End portions 318, 322, and/or 329 that are adjacent to one another are joined using, for example, a plurality of mounting holes (not shown) provided thereon and bolt-and-nut fasteners. Additionally or alternatively, terminal ends 319, 323, and/or 330 that are adjacent to one another can be welded together to provide further structural connection therebetween. Main ducting portions that are adjacent to one another are provided such that they are at a non-zero angle to one another to provide a faceted outer profile of the duct. The joints formed in this manner provide the ductwork 300 with the ability to flex in a direction along the axial length of the tubular heat exchanger 340 without significant stresses, while providing a strong duct that can withstand and absorb forces caused by detonations within the duct without resulting in significant (or any) damage thereto.
The ductwork system 400 has a flow path with a repeating S-shaped configuration according to the second aspect of the present invention. The sides of the ductwork are formed using faceted or curved wall sections 410, which approximate semi-circular curved portions extending around the open end of the baffles 420. Each wall section 410 can include a lower portion 412 that abuts an upper portion 414 of an adjacent wall section, such that the abutting wall sections can be joined at joint 416.
The ductwork system 400 includes front and rear panels 430 that are joined to the wall sections 410 and to adjacent panels. The panels 430 have two front edges 432 that bend outward to form a flange. The edges 432 of each panel are joined to abutting edges of adjacent panels.
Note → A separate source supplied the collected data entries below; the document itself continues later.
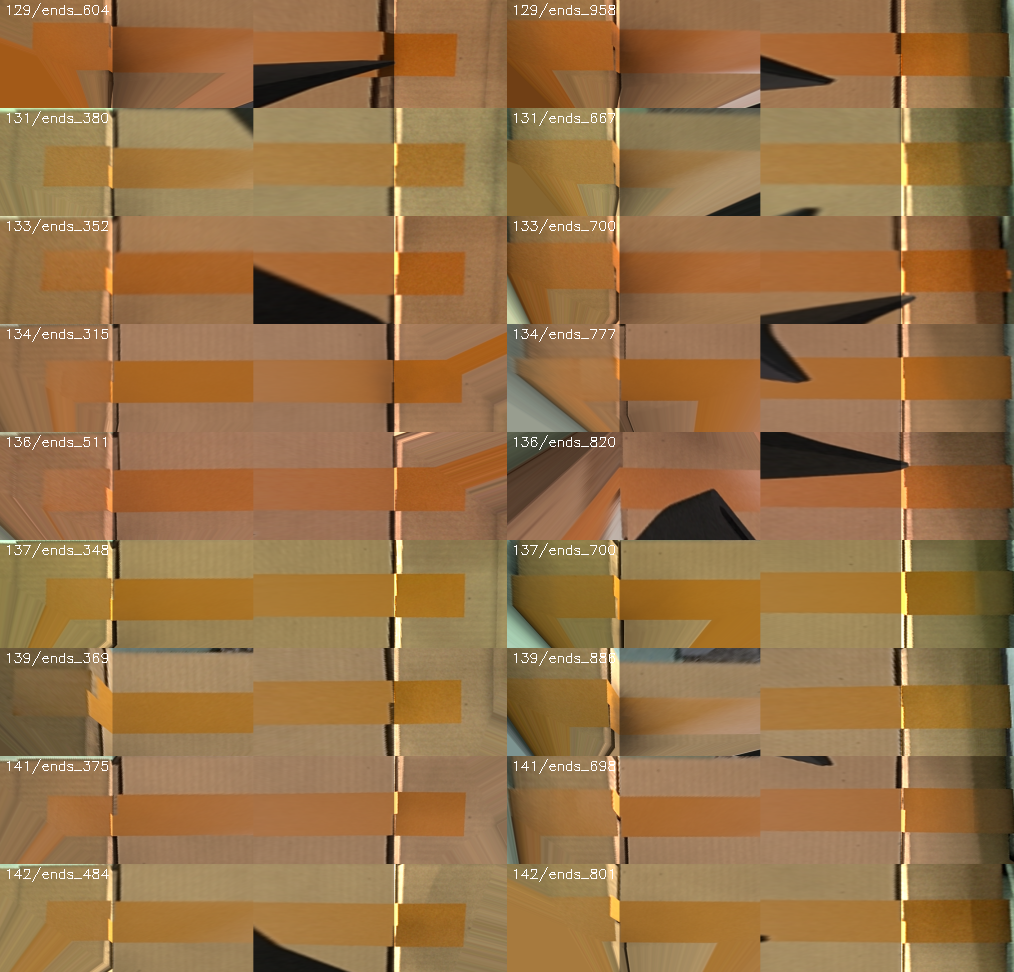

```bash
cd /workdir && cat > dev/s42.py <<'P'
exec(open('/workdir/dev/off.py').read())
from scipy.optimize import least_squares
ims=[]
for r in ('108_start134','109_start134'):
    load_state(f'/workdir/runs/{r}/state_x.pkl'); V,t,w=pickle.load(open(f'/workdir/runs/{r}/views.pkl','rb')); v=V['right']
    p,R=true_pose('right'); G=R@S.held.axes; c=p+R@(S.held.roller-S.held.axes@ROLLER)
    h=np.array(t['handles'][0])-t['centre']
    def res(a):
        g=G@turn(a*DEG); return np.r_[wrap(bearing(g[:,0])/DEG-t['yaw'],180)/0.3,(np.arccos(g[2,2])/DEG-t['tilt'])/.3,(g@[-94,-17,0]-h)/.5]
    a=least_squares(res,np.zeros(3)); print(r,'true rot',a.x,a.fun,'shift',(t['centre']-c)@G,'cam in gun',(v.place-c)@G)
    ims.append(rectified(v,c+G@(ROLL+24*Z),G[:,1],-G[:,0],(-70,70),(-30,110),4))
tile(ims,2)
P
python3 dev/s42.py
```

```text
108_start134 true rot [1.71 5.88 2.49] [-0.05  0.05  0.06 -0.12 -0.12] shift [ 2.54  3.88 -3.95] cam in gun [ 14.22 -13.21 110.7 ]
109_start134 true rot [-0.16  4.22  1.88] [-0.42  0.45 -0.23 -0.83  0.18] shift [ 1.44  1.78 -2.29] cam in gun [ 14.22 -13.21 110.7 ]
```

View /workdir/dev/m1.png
The panels 430 also have a faceted or curved outer edge 434 that bend outward to form a flange, which is joined to abutting wall sections that correspond therewith.
The ductwork system of the present invention improves internal pressure resistance and cycle life. The ductwork system 400 includes polygonal side, front, and rear panels, which provide a close approximation to an arcuate wall to assist with pressure loading, by approximating the stress state of a thin-walled cylinder. The side panels and baffle for each pass are made up of either two or three individual pieces that are cut and bent from sheet metal. Each baffle can be welded to the side panels for a pass above and a pass below in order to facilitate weld access to the final assembly. The arcuate front and rear end panel sections can be rosette welded to the baffles along their centerline and then joined to each other by welding along the edges of the perimeter flanges.
The reactor system will experience thermal expansion due to the use of different material and large temperature differences between the burner's inlets at the first pass to the last pass of the reactor as the gas travels to a super-heater at the outlet thereof and large temperature differences between the mean metal temperatures of the ductwork and the heat exchanger tubing. The panels of each pass can be formed of different materials along the length of the ductwork system depending upon the strength requirements are each pass and the thermal and/or corrosion conditions at each pass.
As compared to the rectangular ducting configuration depicted in
It should be noted that the exemplary embodiments depicted and described herein set forth the preferred embodiments of the present invention, and are not meant to limit the scope of the claims hereto in any way. Numerous modifications and variations of the present invention are possible in light of the above teachings. It is therefore to be understood that, within the scope of the appended claims, the invention may be practiced otherwise than as specifically described herein.